By now Maddie June’s eyes were blinking hard, tears being ever so close. In all the years I’d known her, I’d never seen her cry. It was like she had to stand tall for all the rest of us, only now it was just her and a few country contractors and salesmen who stayed in this house. But the past had come to the fore and wouldn't leave without its due.

She continued. "'I’m gonna have to leave, Miss Maddie.’ That’s what he said.”
“No you ain't. A boy doesn't leave his mama for no good reason.”
“There is a good reason, but I cain't tell you. I just cain't.”

“What could possibly matter more than what you and me have made here – a home and a family – you and me?”

Maddie June turned away when she spoke her next few words to me. “I couldn't have knowed what he knew, what he found impossible to tell me. I can understand it now. If only I could have understood it then. Maybe I could have changed things. Maybe I could have got him to stay.”

The room was so quiet when she finished that last sentence that I could hear the tick on her old wind-up Baby Ben. It was counting off seconds of our two lives, seconds perhaps better gone.
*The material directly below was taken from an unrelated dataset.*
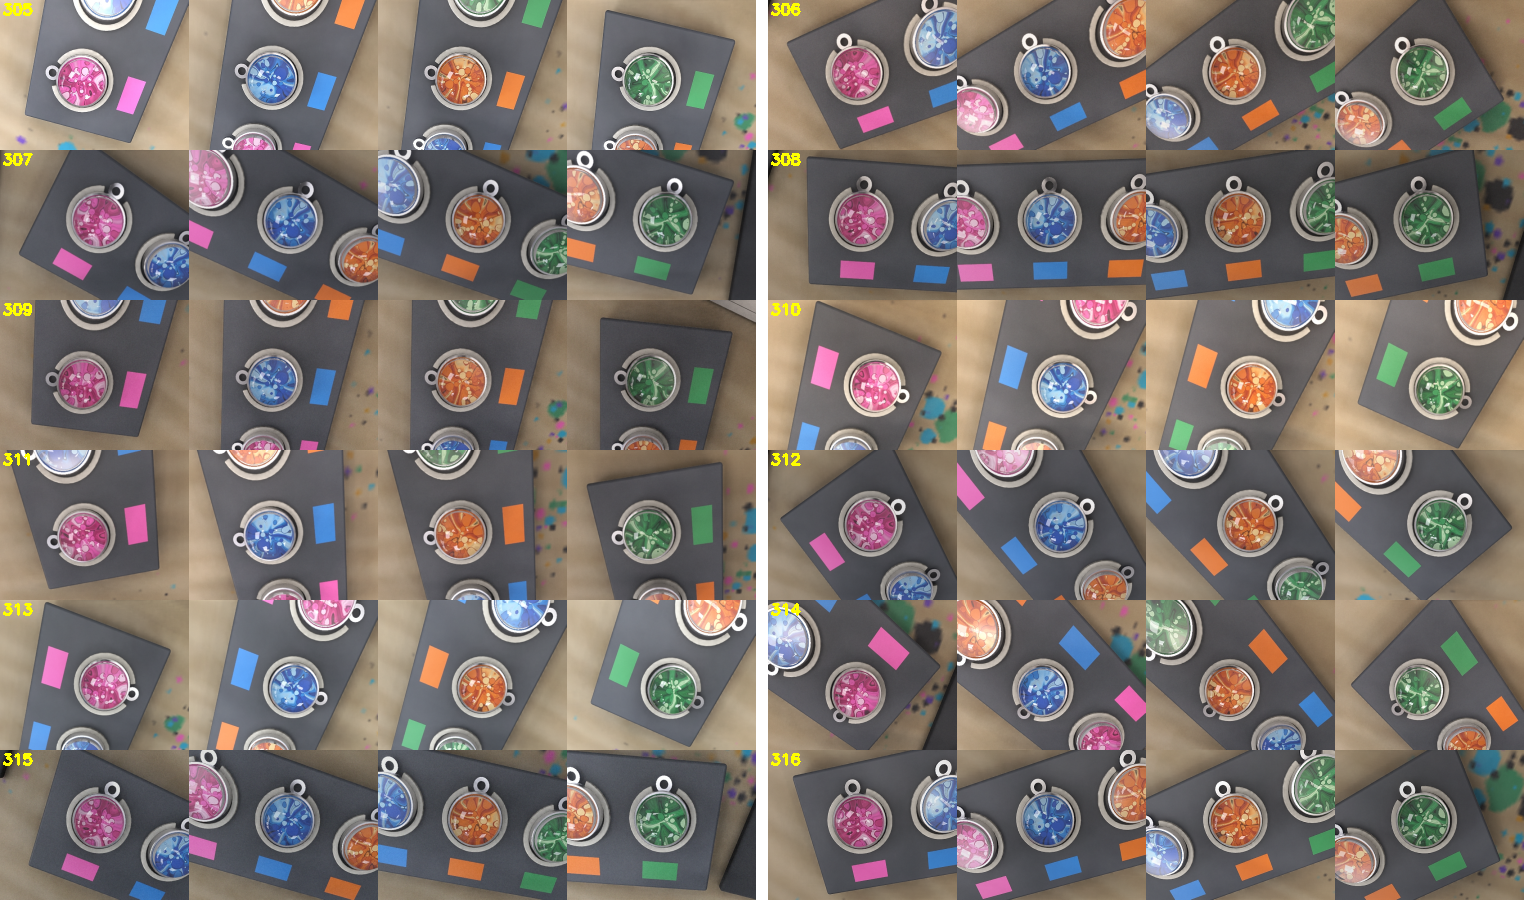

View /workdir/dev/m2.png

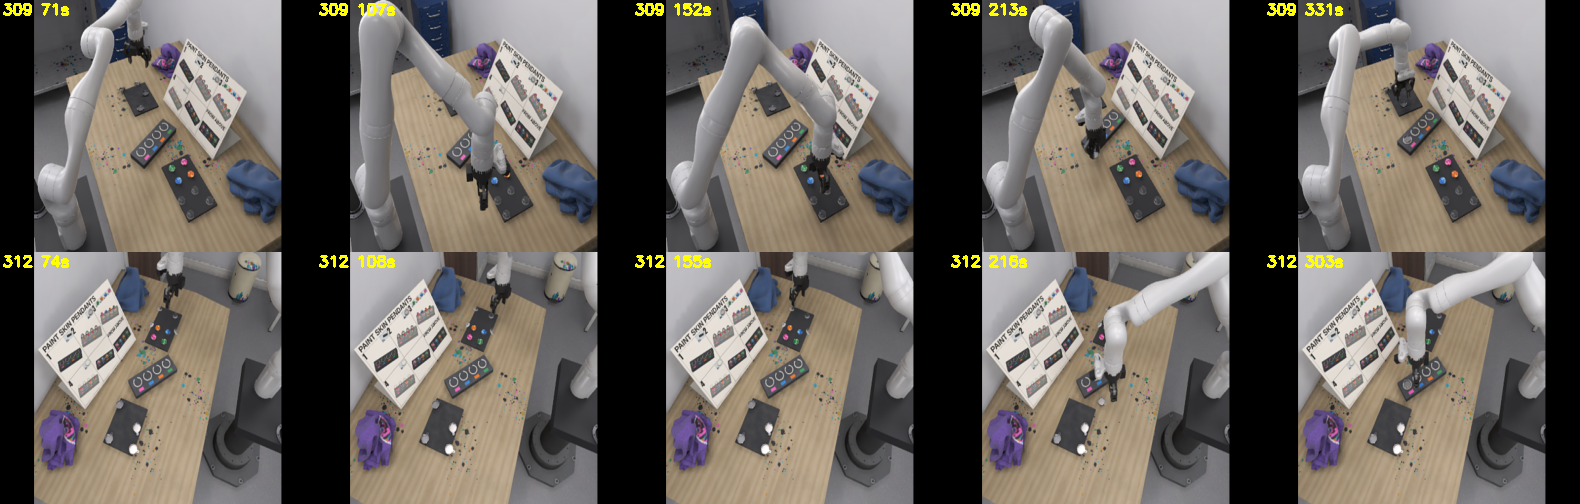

She turned back to me and sat across the table much like it must have been on the day she was reliving. She swallowed nosily and took in a big breath which she let out slowly. Then she smiled what most would describe as the look of an angel, sweet and loving.

“You see, in a way, he was mine. My boy. He was Peter Stanley, just like he was Just Max. He couldn't bear to see the pain in my eyes if he was the one to tell me that. Cause he would have also had to tell me that my beloved Joshua had a lady friend for who knows how long. But long enough to give her Peter. I suppose when Joshua got killed, there was no one to let her know. She must a thought he'd abandoned her, now with the complication of a child. If she did, she didn't know him any better than I did. For a kid was what he wanted most, and I couldn't give him one. And maybe she pushed the boy out, if she was struggling to survive. Or maybe when Peter got a tad older he wanted to know his Dad and set out to find him. I should have cottoned on to something when I found one of Josh's model ships in Just Max's room. The boy told me at the time he loved big ships, but I never put two and two together.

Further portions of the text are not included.